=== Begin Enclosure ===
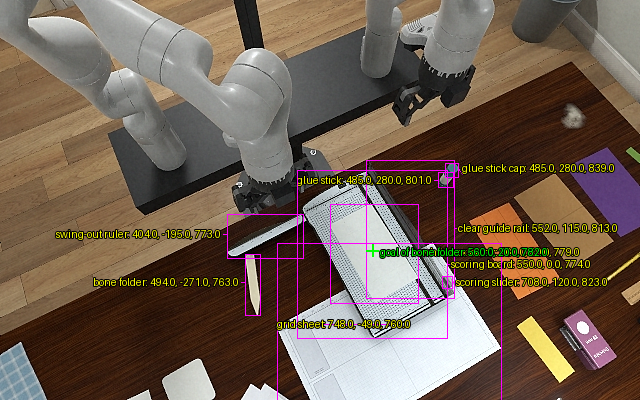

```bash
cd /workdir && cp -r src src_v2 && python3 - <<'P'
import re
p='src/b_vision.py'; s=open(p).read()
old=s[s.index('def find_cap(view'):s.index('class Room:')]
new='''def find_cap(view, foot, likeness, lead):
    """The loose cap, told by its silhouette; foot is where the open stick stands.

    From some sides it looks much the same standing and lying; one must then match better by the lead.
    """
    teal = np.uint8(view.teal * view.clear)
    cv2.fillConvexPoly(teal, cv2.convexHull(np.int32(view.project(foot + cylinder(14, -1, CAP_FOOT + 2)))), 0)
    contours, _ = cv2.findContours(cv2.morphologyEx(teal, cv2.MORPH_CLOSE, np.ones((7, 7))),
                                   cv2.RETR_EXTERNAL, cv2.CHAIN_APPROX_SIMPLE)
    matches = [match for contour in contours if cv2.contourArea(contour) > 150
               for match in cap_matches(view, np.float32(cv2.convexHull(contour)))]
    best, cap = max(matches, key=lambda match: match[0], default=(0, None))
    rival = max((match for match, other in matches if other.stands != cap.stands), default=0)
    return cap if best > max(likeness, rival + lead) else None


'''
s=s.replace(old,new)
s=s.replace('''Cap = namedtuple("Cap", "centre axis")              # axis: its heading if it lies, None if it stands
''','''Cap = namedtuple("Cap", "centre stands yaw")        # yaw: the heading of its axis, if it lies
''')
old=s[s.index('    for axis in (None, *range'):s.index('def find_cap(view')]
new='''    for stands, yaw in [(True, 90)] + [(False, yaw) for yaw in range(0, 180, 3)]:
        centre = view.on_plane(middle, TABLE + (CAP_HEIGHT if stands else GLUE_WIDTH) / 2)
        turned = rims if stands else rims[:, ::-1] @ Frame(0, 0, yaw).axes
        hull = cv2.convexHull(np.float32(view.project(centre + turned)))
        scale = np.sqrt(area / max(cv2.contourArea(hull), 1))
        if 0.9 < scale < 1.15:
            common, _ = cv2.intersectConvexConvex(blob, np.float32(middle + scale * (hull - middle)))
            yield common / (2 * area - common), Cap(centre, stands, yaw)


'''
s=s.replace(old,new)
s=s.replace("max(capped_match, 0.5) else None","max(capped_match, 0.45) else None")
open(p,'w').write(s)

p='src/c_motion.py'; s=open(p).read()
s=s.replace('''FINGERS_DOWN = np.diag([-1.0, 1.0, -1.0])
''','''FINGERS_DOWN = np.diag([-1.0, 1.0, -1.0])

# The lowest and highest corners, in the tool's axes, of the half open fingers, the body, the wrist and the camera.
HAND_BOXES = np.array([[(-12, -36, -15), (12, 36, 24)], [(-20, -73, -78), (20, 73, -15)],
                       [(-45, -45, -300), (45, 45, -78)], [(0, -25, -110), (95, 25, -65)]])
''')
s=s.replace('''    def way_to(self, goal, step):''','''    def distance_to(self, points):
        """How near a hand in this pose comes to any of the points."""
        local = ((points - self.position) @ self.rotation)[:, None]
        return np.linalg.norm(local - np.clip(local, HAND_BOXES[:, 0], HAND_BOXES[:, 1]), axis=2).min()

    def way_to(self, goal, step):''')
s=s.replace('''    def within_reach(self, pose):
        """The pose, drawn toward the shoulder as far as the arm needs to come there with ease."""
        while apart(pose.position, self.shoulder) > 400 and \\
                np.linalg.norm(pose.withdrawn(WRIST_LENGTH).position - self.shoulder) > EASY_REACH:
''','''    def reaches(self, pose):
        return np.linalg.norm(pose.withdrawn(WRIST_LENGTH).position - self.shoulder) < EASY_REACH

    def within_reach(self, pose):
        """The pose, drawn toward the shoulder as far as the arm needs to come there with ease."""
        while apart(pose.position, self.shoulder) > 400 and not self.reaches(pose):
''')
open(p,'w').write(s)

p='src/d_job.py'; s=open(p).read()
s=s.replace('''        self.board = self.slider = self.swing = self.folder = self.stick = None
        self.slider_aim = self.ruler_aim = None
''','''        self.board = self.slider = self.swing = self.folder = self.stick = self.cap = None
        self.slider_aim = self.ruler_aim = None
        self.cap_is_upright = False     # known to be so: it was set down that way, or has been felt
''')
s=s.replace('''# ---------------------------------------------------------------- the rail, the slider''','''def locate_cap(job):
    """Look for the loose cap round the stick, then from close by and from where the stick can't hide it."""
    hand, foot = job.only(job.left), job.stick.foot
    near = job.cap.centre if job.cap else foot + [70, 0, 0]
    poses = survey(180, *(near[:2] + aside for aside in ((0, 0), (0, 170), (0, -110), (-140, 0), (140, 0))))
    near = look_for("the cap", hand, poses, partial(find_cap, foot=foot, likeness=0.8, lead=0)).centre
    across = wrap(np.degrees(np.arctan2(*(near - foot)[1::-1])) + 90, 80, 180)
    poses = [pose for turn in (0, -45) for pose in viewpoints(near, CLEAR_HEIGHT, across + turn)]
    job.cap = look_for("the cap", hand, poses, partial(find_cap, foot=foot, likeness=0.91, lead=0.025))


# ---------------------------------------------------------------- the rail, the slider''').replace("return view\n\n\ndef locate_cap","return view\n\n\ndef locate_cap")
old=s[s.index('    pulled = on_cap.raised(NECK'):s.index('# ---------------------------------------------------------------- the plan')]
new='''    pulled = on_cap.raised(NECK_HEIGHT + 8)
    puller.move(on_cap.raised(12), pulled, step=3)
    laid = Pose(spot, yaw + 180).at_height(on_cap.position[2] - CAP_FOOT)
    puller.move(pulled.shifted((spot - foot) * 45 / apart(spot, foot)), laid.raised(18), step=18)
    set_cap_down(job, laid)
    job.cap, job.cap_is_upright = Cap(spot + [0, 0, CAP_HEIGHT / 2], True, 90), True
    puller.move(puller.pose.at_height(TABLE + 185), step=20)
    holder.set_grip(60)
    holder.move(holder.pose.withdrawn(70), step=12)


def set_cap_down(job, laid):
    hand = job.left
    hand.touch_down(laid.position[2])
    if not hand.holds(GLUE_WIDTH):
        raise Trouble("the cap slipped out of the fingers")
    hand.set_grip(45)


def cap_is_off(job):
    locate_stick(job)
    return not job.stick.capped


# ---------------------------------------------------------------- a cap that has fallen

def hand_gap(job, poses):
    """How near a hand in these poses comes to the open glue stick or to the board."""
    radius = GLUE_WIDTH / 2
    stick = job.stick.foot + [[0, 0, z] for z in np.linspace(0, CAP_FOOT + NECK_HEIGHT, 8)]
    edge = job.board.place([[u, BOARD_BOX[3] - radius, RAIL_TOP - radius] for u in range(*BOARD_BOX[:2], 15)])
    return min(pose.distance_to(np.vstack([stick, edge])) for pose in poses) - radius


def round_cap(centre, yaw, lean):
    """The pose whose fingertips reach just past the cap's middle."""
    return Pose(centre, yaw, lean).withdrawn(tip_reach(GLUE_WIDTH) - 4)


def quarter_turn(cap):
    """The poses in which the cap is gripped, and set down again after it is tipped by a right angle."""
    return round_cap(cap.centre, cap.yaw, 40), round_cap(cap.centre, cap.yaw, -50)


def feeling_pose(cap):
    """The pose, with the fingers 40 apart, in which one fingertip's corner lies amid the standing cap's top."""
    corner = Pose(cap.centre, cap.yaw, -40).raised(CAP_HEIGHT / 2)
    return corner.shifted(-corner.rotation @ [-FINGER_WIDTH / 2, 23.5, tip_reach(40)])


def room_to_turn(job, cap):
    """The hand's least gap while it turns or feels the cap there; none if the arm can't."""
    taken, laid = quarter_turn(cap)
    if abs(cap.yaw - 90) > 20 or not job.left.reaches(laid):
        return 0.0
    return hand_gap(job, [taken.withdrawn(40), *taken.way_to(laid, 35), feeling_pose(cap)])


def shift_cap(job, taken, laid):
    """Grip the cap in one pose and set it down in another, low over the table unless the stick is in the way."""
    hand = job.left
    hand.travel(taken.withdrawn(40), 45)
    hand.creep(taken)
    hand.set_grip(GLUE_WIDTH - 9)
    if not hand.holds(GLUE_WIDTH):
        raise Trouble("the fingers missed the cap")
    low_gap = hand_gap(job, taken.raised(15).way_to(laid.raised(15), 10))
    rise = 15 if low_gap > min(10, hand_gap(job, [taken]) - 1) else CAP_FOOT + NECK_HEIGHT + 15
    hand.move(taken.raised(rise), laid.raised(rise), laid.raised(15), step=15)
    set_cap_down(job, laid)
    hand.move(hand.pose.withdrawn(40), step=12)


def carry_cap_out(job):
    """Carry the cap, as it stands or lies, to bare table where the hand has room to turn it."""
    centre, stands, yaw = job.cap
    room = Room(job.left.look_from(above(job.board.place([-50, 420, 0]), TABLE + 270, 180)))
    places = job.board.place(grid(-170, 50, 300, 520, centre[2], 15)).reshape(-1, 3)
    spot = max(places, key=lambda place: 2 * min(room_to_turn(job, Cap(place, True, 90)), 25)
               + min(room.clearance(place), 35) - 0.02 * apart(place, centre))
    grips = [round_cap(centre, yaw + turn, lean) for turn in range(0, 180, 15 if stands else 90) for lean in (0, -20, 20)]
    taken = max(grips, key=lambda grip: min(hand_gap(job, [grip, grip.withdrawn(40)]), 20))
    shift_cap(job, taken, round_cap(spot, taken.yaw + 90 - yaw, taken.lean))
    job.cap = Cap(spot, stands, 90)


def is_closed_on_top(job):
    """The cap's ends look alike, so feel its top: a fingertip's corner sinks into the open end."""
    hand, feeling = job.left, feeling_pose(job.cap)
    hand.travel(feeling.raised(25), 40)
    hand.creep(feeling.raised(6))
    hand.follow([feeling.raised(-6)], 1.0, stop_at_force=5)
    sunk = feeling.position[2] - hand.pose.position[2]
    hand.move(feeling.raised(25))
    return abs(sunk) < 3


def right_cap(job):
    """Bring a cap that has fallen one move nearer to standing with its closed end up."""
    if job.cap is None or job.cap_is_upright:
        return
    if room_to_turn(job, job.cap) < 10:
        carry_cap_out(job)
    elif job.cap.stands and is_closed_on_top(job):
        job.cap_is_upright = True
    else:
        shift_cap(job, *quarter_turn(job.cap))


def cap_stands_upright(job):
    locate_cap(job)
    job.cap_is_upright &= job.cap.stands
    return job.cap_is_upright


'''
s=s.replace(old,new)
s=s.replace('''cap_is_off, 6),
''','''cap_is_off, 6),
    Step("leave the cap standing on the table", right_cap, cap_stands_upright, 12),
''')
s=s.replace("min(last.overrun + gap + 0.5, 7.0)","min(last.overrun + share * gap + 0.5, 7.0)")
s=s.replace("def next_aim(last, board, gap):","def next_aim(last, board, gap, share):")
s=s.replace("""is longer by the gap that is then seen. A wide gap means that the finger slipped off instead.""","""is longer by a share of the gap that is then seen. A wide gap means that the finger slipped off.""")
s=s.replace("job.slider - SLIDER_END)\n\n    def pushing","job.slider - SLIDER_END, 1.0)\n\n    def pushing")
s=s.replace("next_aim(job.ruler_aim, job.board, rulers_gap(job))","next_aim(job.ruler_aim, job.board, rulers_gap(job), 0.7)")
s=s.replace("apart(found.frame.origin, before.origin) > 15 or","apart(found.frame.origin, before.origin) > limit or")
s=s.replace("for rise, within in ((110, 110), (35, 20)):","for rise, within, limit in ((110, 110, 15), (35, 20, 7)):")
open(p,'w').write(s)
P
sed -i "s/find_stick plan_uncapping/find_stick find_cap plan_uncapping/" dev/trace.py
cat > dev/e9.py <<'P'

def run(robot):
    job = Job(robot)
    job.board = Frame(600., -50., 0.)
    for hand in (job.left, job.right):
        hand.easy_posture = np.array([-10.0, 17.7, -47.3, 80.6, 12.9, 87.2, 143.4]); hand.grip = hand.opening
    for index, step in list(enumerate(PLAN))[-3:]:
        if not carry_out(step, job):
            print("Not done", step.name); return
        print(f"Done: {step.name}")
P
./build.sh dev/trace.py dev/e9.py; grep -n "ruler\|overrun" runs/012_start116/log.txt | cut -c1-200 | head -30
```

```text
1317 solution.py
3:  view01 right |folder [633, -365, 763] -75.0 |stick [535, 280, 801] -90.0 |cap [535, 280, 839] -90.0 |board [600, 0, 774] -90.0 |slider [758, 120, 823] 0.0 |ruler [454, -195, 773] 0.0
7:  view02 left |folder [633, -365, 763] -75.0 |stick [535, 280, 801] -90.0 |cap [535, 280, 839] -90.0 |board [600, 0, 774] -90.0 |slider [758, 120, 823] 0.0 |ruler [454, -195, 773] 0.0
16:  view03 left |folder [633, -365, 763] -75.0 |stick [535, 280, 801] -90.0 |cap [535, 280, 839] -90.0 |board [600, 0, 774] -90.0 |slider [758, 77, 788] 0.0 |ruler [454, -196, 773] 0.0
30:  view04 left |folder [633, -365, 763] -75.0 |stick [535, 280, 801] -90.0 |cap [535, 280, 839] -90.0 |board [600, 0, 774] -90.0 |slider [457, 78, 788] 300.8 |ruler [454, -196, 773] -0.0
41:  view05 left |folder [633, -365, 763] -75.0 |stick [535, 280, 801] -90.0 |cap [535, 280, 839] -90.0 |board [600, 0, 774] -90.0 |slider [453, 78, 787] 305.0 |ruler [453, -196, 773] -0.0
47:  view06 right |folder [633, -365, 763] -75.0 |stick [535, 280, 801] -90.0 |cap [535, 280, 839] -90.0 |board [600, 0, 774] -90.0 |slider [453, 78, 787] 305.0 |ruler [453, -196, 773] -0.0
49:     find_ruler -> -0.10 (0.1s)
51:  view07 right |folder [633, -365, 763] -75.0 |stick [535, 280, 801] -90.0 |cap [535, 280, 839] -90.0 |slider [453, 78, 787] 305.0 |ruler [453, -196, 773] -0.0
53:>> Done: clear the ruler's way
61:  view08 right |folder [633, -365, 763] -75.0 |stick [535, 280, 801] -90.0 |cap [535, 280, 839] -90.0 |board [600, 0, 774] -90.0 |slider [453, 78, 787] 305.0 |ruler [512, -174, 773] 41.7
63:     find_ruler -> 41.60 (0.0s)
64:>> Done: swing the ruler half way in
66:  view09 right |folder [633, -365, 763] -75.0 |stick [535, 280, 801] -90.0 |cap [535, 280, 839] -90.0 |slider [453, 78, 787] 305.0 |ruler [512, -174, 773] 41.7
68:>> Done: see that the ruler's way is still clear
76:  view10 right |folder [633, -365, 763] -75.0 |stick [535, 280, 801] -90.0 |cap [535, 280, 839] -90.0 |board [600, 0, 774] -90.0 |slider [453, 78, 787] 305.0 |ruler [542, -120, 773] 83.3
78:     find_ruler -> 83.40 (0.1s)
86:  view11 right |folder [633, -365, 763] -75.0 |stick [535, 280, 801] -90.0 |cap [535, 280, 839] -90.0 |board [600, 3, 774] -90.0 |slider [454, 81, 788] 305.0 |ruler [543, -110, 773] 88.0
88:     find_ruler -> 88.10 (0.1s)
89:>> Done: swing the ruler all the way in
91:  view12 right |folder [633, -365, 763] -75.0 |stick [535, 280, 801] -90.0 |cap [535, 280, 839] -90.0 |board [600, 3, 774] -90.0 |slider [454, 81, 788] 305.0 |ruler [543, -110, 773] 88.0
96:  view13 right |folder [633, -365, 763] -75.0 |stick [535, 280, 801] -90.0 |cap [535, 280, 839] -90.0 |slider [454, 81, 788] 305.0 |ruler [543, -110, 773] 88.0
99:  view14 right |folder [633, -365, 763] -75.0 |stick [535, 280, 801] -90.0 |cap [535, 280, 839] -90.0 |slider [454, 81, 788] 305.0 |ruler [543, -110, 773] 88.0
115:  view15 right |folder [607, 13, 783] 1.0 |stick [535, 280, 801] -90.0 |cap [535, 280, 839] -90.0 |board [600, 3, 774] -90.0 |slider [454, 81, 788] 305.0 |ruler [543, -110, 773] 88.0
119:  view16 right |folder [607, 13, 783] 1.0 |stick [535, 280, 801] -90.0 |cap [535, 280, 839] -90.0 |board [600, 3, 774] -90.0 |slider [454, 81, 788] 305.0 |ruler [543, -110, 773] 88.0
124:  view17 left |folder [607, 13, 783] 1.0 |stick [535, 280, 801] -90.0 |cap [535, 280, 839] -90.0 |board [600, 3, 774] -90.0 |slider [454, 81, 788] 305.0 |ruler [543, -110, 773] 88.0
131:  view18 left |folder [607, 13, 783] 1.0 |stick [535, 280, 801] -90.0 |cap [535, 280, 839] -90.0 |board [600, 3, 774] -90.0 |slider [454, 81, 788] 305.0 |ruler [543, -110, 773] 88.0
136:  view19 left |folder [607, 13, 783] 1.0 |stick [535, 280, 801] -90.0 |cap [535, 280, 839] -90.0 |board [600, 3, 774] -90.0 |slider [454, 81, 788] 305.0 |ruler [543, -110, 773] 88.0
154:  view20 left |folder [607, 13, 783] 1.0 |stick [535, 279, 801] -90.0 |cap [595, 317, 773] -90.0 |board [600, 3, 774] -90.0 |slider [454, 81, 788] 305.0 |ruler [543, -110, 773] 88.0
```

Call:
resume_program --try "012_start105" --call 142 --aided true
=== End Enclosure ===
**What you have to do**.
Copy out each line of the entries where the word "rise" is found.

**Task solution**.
    rise = 15 if low_gap > min(10, hand_gap(job, [taken]) - 1) else CAP_FOOT + NECK_HEIGHT + 15
    hand.move(taken.raised(rise), laid.raised(rise), laid.raised(15), step=15)
s=s.replace("for rise, within in ((110, 110), (35, 20)):","for rise, within, limit in ((110, 110, 15), (35, 20, 7)):")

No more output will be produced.